— Нет в моем сердце иных целей, чем умножать вашу славу. Чтоб правление ваше было все лучезарнее и лучезар…
— Хватит!.. — Шах-заде не дождался конца славословящей фразы. — Я устал… эмир… Устал от государственных забот. И душа моя, эмир, жаждет забот… иных. Как говорят поэты, жажду вдохнуть аромат розы!
Шах-заде вытащил из-под подушки золоченую трещотку, взмахнул ею. На призывный стук тотчас явился темнолицый сарайбон.
— Передай главной госпоже гарема, пусть придет сюда!
И, когда сарайбон исчез за дверьми, обратился к Султану Джандару:
— Я на слышен про одну розу, эмир. Слава ее велика… И моя душа захотела вдохнуть аромат этой розы.
Твои глаза, моя газель, мне душу опаляют.
Твои уста, как два цветка, рубинами сверкают.
А? Каковы стихи, эмир? Твой повелитель понимает толк в сложении стихов… Да ты пей, эмир!
— Стихи превосходные, благодетель. — Эмир единым духом осушил чашу.
Вино не принесло успокоения, не освободило от предчувствия чего-то дурного, что должно было случиться.
В каком цветнике растет эта роза, чей аромат хотел бы… вдохнуть лучезарный султан?
В покой вошла госпожа гарема. На лице, как полагается, прозрачный кисейный платок голубого цвета. На загнутых носках отороченных золотым шитьем кавушей красовалось по жемчужине. Руки на пышной груди. Нежно прозвенели в поклоне украшения. Хмельной взгляд шах-заде задержался не без удовольствия на ее пышных бедрах, ясно обозначавшихся сквозь тонкий шелк шаровар.
— Описание той розы пусть нам даст госпожа гарема. Проходите, ханум, присядьте к нам.

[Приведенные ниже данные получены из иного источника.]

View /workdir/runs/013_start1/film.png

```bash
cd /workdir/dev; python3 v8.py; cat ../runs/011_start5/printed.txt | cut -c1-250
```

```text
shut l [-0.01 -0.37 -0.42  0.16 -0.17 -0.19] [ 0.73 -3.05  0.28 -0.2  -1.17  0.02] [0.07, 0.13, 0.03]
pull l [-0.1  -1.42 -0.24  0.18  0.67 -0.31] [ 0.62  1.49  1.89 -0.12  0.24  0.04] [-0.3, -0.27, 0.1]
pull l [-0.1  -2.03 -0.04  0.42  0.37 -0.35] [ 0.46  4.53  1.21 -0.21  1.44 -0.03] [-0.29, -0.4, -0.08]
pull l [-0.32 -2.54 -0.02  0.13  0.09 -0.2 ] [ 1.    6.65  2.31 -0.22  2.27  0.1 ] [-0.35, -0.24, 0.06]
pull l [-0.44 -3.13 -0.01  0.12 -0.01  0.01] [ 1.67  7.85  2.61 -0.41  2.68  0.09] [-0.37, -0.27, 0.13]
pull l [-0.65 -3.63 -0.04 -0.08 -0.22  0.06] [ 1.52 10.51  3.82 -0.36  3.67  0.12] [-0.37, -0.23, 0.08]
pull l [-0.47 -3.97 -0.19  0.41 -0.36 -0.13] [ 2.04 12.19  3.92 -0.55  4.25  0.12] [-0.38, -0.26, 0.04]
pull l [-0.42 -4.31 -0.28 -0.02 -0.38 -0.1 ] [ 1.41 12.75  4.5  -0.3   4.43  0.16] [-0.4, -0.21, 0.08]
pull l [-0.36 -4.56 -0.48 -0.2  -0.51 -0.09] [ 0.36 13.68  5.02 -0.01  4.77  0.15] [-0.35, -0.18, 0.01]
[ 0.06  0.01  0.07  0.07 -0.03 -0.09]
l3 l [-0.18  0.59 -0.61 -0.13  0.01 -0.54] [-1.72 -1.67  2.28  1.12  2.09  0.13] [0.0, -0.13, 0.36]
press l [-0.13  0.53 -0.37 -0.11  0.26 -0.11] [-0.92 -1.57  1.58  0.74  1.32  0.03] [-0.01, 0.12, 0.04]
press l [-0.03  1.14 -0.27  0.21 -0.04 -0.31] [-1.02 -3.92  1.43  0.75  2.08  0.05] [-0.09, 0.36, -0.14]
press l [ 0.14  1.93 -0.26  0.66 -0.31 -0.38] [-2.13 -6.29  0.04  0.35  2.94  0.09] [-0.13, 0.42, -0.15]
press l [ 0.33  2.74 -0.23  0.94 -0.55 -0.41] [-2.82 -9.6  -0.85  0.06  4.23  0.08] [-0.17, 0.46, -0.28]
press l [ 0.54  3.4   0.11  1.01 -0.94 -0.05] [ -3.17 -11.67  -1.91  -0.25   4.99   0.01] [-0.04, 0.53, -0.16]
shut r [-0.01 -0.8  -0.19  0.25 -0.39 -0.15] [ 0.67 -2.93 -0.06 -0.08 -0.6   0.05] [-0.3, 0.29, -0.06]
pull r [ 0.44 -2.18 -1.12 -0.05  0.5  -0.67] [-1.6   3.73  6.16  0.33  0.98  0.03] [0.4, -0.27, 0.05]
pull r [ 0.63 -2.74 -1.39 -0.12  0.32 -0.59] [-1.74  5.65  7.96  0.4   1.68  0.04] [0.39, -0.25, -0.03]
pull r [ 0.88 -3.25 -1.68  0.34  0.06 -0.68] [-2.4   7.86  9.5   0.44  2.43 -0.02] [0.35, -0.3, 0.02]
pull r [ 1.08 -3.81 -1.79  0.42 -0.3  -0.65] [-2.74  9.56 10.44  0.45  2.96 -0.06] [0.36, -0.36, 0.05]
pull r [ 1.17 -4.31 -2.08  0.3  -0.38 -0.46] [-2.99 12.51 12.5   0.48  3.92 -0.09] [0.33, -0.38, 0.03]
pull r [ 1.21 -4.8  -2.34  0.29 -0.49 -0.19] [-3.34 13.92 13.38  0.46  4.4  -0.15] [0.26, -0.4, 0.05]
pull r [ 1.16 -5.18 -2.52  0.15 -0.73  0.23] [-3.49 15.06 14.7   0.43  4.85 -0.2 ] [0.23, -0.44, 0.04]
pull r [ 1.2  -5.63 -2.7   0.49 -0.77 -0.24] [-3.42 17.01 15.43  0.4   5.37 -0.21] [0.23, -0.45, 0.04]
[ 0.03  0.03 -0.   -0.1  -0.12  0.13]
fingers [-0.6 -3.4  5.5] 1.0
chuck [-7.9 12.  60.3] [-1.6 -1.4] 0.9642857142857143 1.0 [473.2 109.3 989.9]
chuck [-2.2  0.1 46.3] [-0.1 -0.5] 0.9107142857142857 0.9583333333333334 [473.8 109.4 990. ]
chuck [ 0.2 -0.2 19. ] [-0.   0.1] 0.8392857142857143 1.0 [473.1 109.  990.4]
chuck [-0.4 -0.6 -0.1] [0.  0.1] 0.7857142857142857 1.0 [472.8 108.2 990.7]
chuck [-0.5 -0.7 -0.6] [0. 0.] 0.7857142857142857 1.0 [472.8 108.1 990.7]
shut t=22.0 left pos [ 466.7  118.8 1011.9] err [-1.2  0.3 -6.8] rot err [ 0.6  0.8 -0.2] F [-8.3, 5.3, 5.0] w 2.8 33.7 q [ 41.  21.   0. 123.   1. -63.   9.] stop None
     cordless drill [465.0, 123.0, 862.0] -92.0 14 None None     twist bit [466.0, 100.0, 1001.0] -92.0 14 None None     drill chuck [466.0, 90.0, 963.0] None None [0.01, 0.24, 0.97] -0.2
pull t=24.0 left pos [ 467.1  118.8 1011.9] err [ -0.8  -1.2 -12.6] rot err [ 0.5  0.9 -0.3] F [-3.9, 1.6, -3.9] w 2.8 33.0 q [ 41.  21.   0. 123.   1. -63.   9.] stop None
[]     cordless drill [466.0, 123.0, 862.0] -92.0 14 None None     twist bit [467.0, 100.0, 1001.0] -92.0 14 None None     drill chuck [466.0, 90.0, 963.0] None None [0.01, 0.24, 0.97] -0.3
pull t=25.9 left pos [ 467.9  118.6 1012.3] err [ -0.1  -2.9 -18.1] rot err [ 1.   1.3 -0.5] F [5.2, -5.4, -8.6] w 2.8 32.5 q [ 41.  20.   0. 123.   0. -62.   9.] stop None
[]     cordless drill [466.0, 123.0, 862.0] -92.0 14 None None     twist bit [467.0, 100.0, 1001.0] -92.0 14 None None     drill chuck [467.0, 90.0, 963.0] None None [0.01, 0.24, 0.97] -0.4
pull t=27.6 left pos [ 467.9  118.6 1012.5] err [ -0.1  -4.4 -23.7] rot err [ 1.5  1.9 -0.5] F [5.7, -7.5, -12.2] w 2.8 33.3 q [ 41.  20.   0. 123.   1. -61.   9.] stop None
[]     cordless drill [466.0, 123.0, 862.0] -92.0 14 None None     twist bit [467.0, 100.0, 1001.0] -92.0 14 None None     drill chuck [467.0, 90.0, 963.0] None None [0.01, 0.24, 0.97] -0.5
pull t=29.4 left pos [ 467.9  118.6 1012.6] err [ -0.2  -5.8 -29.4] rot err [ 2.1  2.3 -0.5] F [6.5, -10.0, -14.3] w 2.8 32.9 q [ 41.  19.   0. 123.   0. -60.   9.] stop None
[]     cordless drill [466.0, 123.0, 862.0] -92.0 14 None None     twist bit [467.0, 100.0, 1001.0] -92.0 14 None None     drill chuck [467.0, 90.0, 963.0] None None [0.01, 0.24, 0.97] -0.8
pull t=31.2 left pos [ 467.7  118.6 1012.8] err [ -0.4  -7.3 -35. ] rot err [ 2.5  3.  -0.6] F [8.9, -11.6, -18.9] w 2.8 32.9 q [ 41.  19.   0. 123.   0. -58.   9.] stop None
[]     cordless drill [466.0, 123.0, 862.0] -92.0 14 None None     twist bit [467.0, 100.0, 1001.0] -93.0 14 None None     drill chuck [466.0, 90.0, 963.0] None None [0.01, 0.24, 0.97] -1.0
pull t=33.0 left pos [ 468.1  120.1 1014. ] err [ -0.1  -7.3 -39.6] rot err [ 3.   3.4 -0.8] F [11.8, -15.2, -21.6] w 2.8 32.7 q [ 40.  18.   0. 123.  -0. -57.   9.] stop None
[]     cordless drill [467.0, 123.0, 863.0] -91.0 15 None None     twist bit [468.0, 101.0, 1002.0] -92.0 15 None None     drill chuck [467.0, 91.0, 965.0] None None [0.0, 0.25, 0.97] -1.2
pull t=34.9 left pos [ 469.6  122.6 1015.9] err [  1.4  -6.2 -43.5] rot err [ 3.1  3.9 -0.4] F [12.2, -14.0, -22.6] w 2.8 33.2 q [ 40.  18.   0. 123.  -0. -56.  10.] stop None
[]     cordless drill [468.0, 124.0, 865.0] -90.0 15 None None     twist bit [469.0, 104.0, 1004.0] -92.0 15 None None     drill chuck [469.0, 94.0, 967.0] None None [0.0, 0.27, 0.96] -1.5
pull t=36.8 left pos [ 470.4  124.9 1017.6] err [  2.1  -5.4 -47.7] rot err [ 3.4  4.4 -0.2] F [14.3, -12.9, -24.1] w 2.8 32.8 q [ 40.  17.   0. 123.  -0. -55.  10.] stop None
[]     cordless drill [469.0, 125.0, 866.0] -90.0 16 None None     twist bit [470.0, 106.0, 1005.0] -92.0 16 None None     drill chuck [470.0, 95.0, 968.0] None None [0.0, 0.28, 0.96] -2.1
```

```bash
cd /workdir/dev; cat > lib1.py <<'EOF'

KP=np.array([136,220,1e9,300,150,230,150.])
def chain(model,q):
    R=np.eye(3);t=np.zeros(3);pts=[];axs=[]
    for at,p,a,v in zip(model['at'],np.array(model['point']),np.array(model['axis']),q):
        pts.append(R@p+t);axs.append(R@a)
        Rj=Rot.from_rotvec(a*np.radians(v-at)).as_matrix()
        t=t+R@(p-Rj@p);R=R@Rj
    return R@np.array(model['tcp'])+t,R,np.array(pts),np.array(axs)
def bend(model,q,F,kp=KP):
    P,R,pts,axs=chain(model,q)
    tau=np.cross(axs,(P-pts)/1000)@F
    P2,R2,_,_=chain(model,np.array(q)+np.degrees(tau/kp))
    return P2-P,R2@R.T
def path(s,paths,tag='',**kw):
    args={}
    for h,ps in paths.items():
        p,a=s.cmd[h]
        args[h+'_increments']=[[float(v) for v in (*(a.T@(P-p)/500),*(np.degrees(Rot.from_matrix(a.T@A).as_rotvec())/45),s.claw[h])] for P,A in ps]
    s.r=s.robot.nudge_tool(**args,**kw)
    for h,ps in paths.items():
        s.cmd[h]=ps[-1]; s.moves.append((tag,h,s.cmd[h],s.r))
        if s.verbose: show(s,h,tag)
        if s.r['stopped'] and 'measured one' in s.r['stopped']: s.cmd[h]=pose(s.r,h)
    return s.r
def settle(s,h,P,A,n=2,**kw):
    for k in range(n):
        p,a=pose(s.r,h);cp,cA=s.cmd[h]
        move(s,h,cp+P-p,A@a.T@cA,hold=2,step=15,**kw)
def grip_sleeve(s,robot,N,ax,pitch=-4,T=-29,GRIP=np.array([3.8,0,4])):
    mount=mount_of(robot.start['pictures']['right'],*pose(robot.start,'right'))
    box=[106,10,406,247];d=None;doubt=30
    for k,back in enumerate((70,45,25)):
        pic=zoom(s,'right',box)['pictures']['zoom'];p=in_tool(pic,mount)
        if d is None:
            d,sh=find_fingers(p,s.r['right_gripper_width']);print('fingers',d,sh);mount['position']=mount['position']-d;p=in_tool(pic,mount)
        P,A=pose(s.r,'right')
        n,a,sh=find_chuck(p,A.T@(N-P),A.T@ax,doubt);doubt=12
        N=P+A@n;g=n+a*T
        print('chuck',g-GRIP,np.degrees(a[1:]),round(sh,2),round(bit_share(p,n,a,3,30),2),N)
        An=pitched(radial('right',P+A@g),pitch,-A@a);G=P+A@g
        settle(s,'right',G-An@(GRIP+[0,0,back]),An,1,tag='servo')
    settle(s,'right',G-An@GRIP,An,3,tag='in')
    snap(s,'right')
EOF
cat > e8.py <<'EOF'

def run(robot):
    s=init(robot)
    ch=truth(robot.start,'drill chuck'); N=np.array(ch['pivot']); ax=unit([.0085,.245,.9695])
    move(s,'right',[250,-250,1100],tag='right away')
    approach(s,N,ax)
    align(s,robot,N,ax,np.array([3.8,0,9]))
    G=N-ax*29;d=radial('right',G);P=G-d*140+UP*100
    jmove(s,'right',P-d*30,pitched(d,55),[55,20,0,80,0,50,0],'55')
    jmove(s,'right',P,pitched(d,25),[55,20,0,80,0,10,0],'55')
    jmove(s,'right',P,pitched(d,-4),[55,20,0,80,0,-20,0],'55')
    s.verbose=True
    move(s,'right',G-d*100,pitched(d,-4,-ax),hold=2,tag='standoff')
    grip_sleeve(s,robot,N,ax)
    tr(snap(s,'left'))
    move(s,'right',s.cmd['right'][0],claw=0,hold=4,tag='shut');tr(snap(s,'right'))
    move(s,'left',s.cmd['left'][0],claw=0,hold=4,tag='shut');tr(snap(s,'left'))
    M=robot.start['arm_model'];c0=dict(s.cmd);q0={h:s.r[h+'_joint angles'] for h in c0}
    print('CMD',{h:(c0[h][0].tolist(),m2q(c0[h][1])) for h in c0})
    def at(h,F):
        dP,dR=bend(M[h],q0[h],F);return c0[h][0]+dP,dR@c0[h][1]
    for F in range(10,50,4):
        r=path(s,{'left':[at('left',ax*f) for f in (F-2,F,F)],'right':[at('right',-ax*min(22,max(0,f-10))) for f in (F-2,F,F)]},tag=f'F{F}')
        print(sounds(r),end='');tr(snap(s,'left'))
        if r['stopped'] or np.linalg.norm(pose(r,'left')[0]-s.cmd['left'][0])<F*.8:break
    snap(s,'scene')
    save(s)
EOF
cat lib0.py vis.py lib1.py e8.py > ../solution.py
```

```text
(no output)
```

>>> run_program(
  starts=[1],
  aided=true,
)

Движения этой женщины при всей ее полноте были бесшумны и изящны. Она не подошла, подплыла к сидящим мужчинам, присела перед шах-заде почтительно и в то же время готовно, столь же игриво-почтительно приняла пиалу, что протянул ей, улыбаясь, Абдул-Латиф, а другой рукой проворно, так что перстни блеснули на пальцах, откинула кисею с лица. Как положено, чуть пригубила, выгнув шею, напружинив стан, — вся почтительность и вся истома, что читалось в глазах, устремленных на повелителя.
Эмир Джандар украдкой — но неотрывно — глядел на ее налитую, словно спелое яблоко, фигуру, на жаркую полноту рук, угадываемую за легкими рукавами, обнажившихся, когда красавица брала пиалу, на ее манящие груди, высоко вздымавшиеся под сукном красного мурсака; эмир облизнул вмиг ставшие сухими губы, проглотил комок в горле.
Шах-заде усмехнулся, заметив волнение эмира.
— Ханум, опишите-ка нам ту, розоликую…
Госпожа гарема свела тонко изогнутые брови, меж которых устроилась темно-синяя, искусно посаженная родинка.